息が止まらず、動悸で起きることのない夜の幸せたるや。休養期間は、今までの睡眠不足を補うかのように、とにかくよく寝ていた。
気持ちよく眠れることが嬉しくて嬉しくて仕方がなかった。
(実家の犬が駆け回る様子や死んだ爺ちゃんが楽しそうに笑っている等、見る夢のラインナップも随分変わった。ちなみに、会社に行かなくなってからゾンビや幽霊の夢は一切見なくなった)
毎日ゆっくり家事をして、散歩して、「今日の夜は何を食べようか?」と考えながら買い物して料理して、好きな本や作品を見て…。
これまで余裕がなくてできなかったことを全てやって、一日が終わる時に「今日も幸せだったな」と感じて眠りにつく。

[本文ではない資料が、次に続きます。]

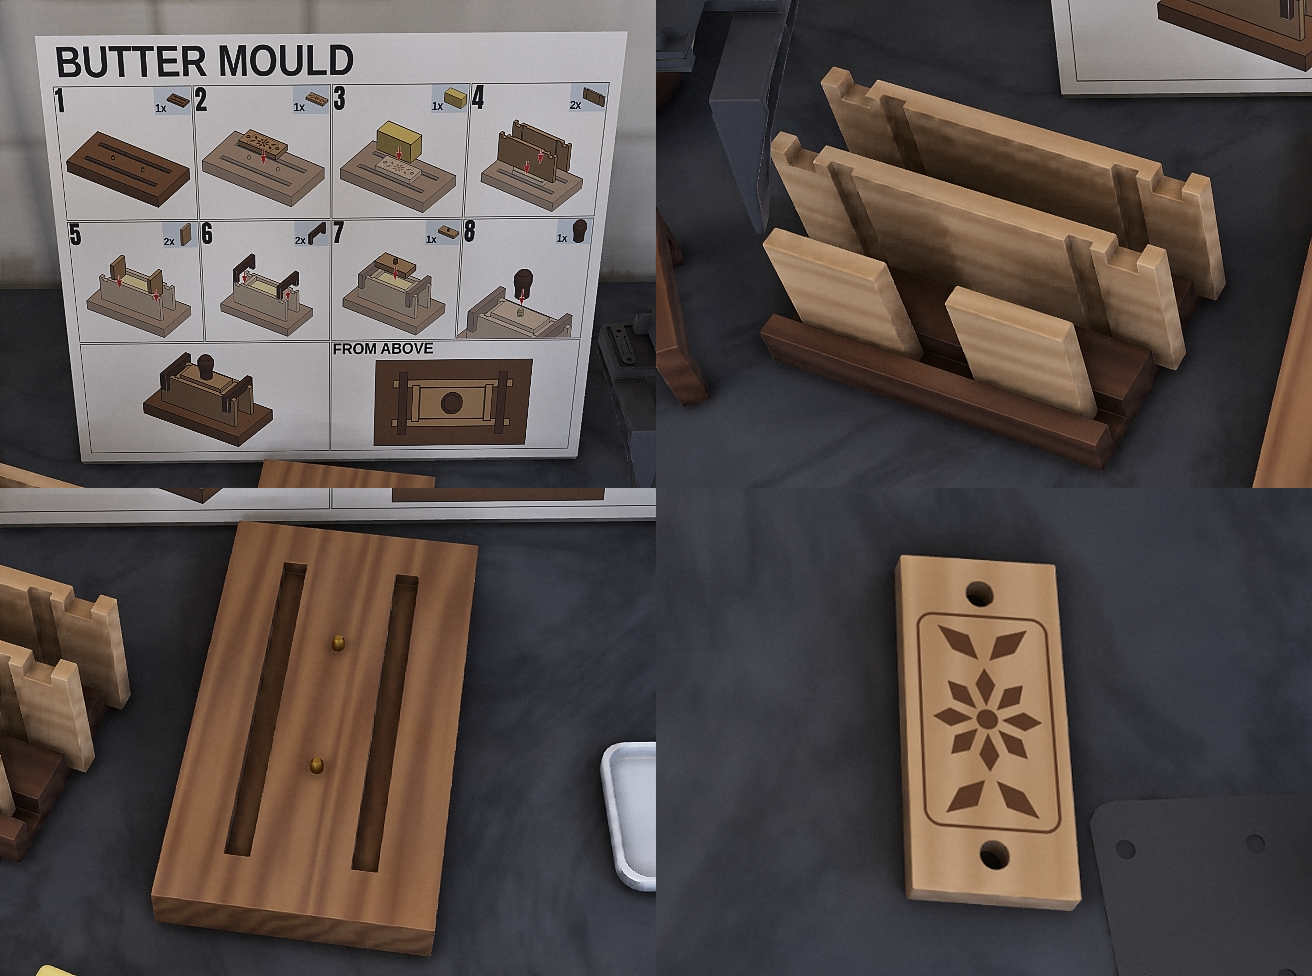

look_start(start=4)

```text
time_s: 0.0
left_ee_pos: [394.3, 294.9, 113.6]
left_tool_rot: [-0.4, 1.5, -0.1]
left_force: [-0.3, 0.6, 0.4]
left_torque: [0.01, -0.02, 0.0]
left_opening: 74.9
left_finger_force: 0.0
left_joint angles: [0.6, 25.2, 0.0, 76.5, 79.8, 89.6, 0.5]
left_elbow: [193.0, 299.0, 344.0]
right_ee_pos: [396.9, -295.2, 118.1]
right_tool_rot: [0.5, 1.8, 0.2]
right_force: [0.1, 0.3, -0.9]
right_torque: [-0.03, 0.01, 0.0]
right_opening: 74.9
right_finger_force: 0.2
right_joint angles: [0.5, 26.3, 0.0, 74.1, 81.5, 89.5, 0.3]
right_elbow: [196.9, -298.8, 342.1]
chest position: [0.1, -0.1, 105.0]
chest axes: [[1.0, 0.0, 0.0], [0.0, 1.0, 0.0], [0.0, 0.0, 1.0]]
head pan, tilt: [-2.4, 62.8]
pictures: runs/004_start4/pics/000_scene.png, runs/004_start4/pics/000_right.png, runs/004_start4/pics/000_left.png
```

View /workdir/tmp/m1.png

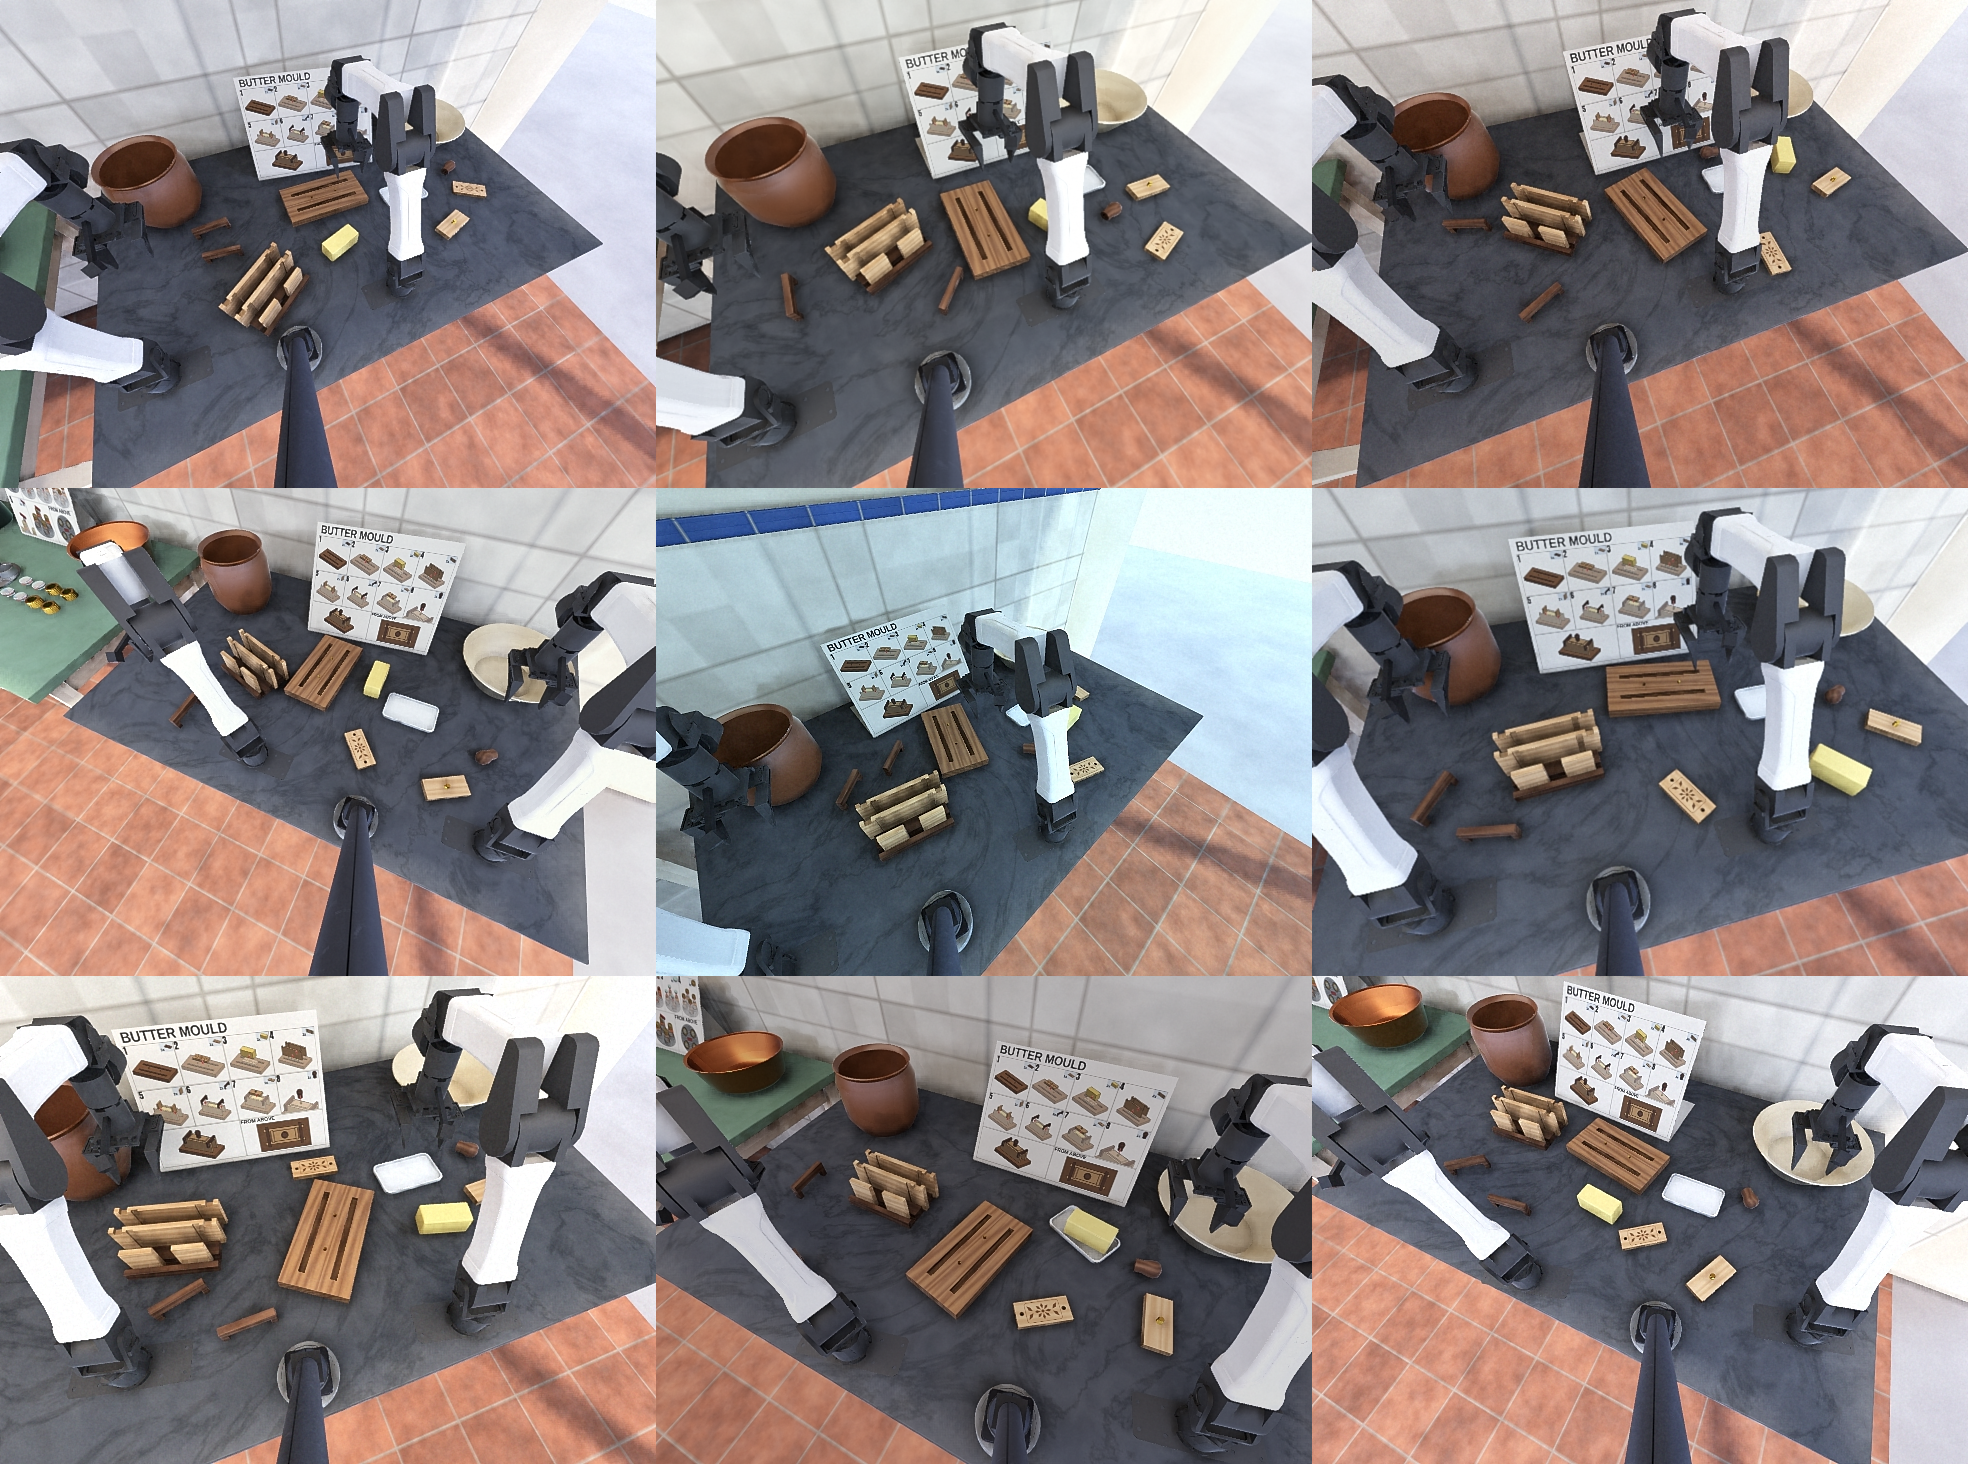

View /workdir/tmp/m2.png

諸悪の根源から離れた生活は、まさにパラダイスのようであった。
いつものように散歩に出た時に、ふと立ち止まって目線を上げた。
そこは、いつも歩いているいつもの駅前商店街だったのだが、なぜかとても輝いて見えた。キラキラ、キラキラ。スポットライトが当たっているかのようで、とても綺麗だった。
それを目にした瞬間、私はなぜかとてつもない幸福感を覚えた。
本当によくわからないのだが、
「あ、私もう大丈夫だ」と本能的に察知した。
完全に軽くなった心と身体で、私はその光の方へ足を踏み出した。